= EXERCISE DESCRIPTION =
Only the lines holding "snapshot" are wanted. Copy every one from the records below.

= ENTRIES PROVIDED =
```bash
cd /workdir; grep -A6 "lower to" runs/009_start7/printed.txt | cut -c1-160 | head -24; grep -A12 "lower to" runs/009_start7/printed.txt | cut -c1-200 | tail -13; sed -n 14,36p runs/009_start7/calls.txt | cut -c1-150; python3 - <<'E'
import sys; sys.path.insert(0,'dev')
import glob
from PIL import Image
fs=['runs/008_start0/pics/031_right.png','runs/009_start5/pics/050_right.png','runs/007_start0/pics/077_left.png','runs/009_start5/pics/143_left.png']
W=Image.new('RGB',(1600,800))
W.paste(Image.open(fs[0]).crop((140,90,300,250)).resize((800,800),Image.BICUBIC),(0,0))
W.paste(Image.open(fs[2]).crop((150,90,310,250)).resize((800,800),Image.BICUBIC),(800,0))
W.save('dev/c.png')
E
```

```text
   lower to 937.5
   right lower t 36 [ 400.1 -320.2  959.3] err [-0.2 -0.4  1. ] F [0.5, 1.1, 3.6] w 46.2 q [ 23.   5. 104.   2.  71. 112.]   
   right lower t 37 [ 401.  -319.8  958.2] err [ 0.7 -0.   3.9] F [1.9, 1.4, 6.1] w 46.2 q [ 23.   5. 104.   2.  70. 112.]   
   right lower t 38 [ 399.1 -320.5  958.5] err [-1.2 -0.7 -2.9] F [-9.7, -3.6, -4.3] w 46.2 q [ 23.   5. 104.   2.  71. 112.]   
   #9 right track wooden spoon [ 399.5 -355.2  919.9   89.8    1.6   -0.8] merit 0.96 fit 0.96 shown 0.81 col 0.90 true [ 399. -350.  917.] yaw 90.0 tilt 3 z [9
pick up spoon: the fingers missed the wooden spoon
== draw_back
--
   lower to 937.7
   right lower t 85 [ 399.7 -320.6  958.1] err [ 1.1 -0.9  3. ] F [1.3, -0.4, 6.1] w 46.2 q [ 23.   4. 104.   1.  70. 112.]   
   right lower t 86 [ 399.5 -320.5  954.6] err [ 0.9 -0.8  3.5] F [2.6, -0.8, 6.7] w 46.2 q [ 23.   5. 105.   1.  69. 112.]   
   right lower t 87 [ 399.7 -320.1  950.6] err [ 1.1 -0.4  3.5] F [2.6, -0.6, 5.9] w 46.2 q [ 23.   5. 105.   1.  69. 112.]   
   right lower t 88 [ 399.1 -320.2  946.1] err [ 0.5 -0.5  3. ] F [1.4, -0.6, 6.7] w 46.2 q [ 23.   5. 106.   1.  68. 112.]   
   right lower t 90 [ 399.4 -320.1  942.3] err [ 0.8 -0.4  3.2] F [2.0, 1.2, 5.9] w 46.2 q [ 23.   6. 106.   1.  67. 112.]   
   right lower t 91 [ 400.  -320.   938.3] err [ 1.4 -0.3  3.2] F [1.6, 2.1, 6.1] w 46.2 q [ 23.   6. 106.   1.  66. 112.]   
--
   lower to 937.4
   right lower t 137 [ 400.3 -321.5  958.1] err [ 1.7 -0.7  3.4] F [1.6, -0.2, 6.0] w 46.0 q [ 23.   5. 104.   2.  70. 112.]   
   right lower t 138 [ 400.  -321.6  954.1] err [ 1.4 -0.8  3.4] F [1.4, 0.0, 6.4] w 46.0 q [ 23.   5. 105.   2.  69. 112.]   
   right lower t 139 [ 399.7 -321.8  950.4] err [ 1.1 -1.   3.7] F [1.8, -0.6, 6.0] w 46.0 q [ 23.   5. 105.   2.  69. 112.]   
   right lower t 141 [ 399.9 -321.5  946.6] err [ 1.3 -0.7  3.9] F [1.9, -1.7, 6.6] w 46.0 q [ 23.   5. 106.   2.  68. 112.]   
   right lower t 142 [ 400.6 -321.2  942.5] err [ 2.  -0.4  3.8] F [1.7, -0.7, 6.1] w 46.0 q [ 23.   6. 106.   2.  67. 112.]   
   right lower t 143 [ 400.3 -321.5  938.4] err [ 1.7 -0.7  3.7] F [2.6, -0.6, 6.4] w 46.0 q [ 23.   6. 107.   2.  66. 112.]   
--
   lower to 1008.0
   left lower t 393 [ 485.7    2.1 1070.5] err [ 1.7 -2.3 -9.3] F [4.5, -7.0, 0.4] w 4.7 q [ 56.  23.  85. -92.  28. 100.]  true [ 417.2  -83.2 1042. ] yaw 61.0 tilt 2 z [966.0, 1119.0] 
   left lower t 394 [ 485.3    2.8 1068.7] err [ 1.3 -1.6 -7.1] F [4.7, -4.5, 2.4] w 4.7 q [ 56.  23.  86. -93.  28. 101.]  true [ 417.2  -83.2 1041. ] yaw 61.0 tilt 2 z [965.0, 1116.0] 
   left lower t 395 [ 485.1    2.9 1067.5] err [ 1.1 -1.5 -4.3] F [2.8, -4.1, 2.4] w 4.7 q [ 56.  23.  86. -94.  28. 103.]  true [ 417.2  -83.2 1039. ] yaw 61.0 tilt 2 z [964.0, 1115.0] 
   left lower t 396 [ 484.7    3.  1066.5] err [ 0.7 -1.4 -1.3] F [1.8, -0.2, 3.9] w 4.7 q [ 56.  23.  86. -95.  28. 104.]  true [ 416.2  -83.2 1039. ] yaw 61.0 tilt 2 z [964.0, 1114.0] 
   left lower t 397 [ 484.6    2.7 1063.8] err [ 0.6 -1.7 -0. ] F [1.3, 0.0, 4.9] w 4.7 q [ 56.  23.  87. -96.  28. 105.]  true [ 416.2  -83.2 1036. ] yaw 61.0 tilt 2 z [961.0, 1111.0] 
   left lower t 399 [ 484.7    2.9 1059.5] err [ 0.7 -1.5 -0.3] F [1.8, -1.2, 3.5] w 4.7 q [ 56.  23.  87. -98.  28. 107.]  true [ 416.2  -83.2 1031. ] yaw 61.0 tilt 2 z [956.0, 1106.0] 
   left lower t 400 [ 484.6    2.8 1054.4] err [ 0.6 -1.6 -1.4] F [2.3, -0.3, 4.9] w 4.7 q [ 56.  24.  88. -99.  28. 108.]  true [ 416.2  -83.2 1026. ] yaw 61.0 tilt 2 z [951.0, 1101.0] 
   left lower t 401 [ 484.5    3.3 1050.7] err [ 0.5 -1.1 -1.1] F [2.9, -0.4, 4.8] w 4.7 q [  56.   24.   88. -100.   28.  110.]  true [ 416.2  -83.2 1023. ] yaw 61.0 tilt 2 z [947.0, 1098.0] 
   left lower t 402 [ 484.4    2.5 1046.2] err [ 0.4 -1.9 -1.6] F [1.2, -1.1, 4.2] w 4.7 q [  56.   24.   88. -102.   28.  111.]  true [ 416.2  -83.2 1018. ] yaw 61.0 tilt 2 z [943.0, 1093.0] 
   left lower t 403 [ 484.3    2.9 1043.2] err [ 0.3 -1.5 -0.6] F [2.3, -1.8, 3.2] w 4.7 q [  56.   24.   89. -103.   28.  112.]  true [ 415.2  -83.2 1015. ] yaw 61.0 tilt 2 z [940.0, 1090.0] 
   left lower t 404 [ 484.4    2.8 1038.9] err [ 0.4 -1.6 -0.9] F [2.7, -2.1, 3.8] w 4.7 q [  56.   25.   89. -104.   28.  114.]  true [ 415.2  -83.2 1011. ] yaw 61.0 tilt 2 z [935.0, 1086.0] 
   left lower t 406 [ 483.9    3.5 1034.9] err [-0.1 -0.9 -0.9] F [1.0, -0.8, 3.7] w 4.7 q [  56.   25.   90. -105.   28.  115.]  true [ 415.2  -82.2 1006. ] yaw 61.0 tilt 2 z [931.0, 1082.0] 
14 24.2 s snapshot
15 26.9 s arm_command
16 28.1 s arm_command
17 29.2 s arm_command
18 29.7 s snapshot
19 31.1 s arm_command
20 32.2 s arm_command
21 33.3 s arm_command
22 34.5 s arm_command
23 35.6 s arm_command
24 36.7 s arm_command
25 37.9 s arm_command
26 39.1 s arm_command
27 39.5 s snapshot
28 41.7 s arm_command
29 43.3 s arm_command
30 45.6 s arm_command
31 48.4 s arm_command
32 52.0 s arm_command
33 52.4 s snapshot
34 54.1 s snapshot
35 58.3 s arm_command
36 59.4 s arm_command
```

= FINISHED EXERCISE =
14 24.2 s snapshot
18 29.7 s snapshot
27 39.5 s snapshot
33 52.4 s snapshot
34 54.1 s snapshot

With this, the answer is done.